Alessandro Di Battista resta ricoverato a Cuba dopo il malore che lo ha colpito alla fine di agosto. L’ex deputato del Movimento 5 Stelle si trova nel reparto di terapia intensiva al quinto piano dell’Hospital Clínico Quirúrgico Hermanos Ameijeiras, all’Avana, dove è stato sottoposto a un intervento chirurgico sabato scorso.

A fare il punto sulle sue condizioni è stata Schierarsi, l’associazione di cui Di Battista è fondatore e vicepresidente. In un aggiornamento, l’associazione ha ringraziato «i medici, gli infermieri e i fisioterapisti» che si stanno occupando dell’ex parlamentare in queste ore, in attesa del suo possibile rientro in Italia.

Secondo quanto riferito da fonti parlamentari all’Adnkronos, l’assicurazione sanitaria sarebbe al lavoro per organizzare il trasferimento di Di Battista nella Capitale. Il rientro a Roma potrebbe avvenire già venerdì, anche se al momento si tratta di un’ipotesi legata alle condizioni cliniche e all’organizzazione del trasferimento.

«Alessandro non vede l’ora di riprendere le sue battaglie», aveva fatto sapere ieri Schierarsi, spiegando che Di Battista «sta affrontando nel migliore dei modi la fase successiva all’intervento».
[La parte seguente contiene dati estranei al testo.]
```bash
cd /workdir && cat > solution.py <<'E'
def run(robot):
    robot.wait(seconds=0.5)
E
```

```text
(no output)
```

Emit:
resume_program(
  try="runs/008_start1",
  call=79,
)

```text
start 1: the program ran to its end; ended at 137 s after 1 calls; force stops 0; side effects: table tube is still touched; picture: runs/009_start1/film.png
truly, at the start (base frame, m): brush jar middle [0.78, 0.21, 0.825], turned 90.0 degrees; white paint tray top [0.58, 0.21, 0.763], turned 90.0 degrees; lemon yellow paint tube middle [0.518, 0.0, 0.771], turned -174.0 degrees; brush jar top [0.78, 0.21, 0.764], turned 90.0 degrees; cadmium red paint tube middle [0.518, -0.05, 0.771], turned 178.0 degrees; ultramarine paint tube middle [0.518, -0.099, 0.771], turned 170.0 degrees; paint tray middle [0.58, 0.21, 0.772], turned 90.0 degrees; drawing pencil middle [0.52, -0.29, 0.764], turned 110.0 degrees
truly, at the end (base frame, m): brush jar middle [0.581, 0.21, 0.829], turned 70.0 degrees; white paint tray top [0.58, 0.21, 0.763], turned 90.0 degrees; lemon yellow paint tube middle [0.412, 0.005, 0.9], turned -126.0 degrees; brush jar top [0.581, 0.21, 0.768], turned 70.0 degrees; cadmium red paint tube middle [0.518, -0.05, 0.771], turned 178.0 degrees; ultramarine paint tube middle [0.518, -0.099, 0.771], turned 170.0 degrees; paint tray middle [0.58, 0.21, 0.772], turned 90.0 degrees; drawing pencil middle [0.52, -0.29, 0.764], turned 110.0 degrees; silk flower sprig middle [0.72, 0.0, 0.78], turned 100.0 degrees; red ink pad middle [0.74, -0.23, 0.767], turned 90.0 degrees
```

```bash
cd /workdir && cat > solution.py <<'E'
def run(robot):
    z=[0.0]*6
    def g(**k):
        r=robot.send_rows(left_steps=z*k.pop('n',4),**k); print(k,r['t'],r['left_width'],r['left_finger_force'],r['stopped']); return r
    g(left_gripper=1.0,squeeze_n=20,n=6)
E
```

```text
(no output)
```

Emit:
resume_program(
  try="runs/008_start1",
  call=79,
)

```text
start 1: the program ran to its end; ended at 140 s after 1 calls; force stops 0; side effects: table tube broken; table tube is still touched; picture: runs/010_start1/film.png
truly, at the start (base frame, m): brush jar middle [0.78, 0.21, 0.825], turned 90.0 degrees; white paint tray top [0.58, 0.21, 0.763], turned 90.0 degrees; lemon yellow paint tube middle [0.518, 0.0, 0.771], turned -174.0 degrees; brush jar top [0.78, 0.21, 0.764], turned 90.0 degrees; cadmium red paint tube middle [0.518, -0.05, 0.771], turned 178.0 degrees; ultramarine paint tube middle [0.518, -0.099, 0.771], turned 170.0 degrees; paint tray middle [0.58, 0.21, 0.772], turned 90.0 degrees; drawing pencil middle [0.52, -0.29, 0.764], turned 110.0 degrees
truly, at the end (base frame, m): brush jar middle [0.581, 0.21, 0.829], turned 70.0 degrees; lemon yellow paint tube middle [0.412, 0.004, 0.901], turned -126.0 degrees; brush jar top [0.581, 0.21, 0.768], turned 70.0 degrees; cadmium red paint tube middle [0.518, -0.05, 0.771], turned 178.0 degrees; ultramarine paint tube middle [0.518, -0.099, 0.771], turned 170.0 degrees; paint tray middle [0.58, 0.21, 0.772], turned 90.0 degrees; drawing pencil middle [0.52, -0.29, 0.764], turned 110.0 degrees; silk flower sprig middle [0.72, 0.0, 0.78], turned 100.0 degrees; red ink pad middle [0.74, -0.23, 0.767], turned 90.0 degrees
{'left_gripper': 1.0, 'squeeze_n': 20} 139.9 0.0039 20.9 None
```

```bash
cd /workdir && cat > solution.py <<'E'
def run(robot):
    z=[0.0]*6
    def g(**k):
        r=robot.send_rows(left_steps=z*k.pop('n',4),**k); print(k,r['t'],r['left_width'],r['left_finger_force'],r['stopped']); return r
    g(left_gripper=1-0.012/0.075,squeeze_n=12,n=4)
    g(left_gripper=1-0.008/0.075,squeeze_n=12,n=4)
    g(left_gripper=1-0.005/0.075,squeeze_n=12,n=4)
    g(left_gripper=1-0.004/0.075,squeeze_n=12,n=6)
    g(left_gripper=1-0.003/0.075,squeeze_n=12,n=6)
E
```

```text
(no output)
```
L’associazione ha però ribadito la necessità di mantenere la massima cautela nella diffusione delle notizie sul suo stato di salute. Per questo, in assenza di ulteriori comunicazioni ufficiali, il quadro clinico resta da seguire con prudenza.

Le prossime ore saranno dunque decisive per capire quando e con quali modalità Di Battista potrà lasciare Cuba e fare ritorno in Italia.